Como recurso gráfico-literário, W.J. Solha prezou pela permanência do formato itálico de seus caracteres em determinados locais de sua narrativa, certamente para destacar falas as quais, todavia, não vi razão para estarem destacadas, enquanto outras que talvez devessem estar não estão – um recurso que, a meu ver, apenas ajudou a tornar um tanto desconfortável a leitura do livro, já difícil ao leitor comum pela falta de certa linearidade em sua narrativa e até pela impressão de ausência de uma história.

Num bate-papo no Auditório Verde da Fundação Espaço Cultural da Paraíba (FUNESC) com o escritor, iniciei o bate-papo citando trecho de abertura de um comentário do cinéfilo Prof.
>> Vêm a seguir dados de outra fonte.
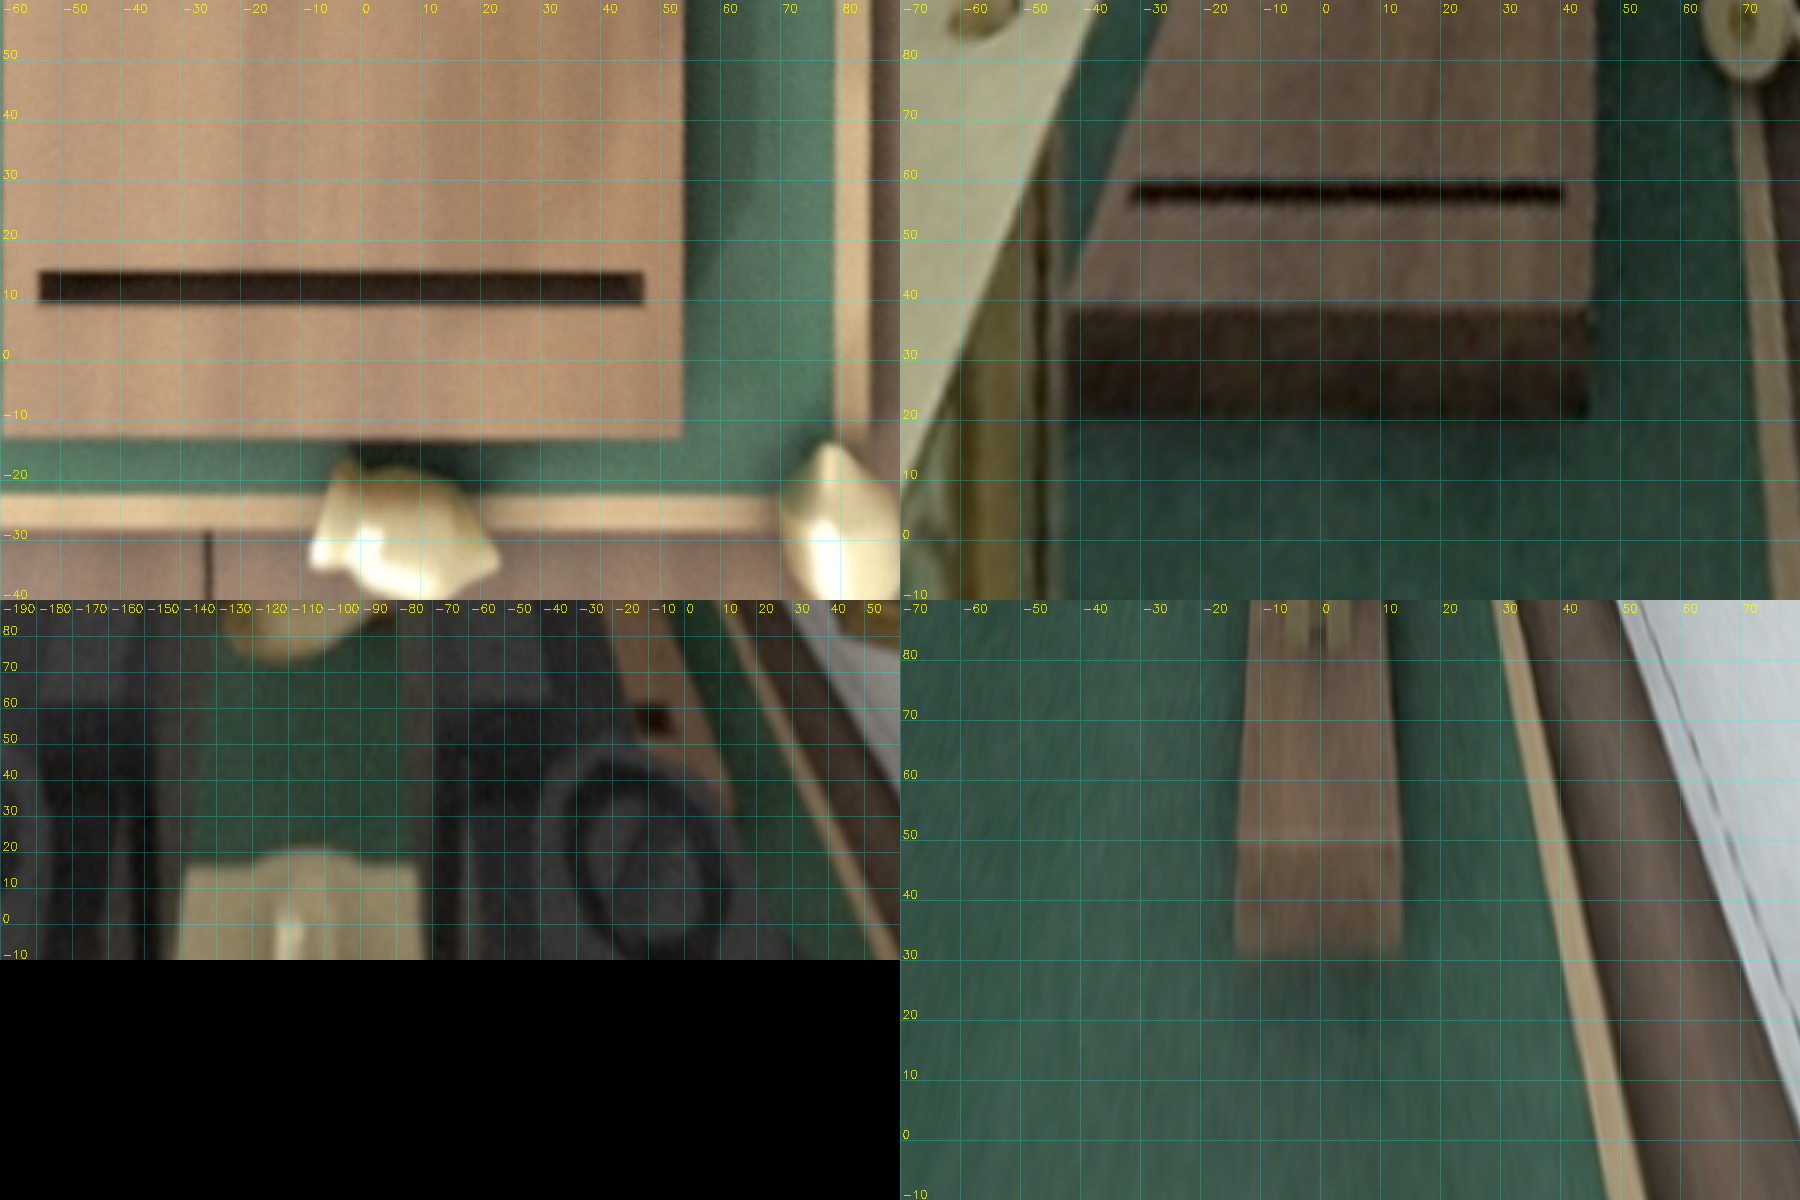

João Batista B. de Brito, publicado na edição especial do Correio das Artes (suplemento literário de A UNIÃO) em homenagem aos 80 anos de W.J. Solha – onde João Batista faz referência à Bíblia como uma das “obras de ficção” que estimularam no jovem Solha o gosto pela Literatura – perguntei ao escritor o que ele considerava real e ficcional na história oficial, pergunta que ele achou difícil responder observando depois, como outros, que a história oficial é contata pelos vencedores, sendo muito dela forjado por interesses vários daqueles vinculados as muitas instituições culturais que, dos cabarés à Igreja, dita as regras à administração das emoções e desejos das massas.

Entre pérolas do pensamento estético degenerativo de Solha, fundamento estilístico literário de toda narrativa de Arkáditch, como de outros livros do escritor – como em sua página 12, no 5º parágrafo, quando Zé Medeiros reconhece ser natural que uma mulher não lhe peste mais atenções, uma vez que suas mãos “já apresentam as mesmas manchas que nas bananas significa Não coma!” (e aqui lembro não apreciar os recursos gráficos usados por Solha para destacar certas passagens de seus textos, como caracteres em itálico ou o sublinhado de “Não coma” na citação acima) – há outros dizeres dignos de referências, como:

“Não é com tabefe no seu pedagogo que você vai ser algum dia um feliz repressor” (na pág. 33). Ou o diálogo sobre a importância das artes e dos artistas entre Drica e Zé Medeiros:

“... o descontentamento com o próprio trabalho é que faz o artista se superar sempre!... (...)

“- Você mesmo sempre disse que em nossa passagem pela Terra temos de ser parte do passo adiante que o homem tem que dar no nosso tempo, e não estou fazendo isso. (...)

“- Por isso a arte, para mim – por coincidência ou não – passou a me parecer uma atividade superada, e não é de hoje. (...)

“– E mais, - Zé Medeiros enfatiza – tudo fica menor ante uma revista de Batman de milhões de matizes, feita num Macintosh!”.

Entre muitas e muitas referências, W.J. Solha cita os escritos do mexicano Octávio Paz que, também um personagem da história universal da angústia (não a de Solha, mas a comum a todos), confessara:

“O meu pecado é ser pouco! Trata-se de insuficiência original”.

Mas nem o mundo e nem a História fazem-se em um dia, nem é possível contar tudo o que acontece num dia em um único livro.

Dessa forma, poderia multiplicar aqui infinitamente a superação do número de páginas de Arkáditch para ainda escrever o comentário que me instiga seu título, por exemplo, ou uma dos milhares de palavras de seu texto, uma de suas frases, de seus parágrafos ou de uma de suas 221 páginas.

Porém, penso ser melhor parar por aqui.

Porque às vezes sinto a Literatura como também reconheceu o narrador de Arkáditch ser a vida: “um filme de arte complicado, comprido e chato pra burro”.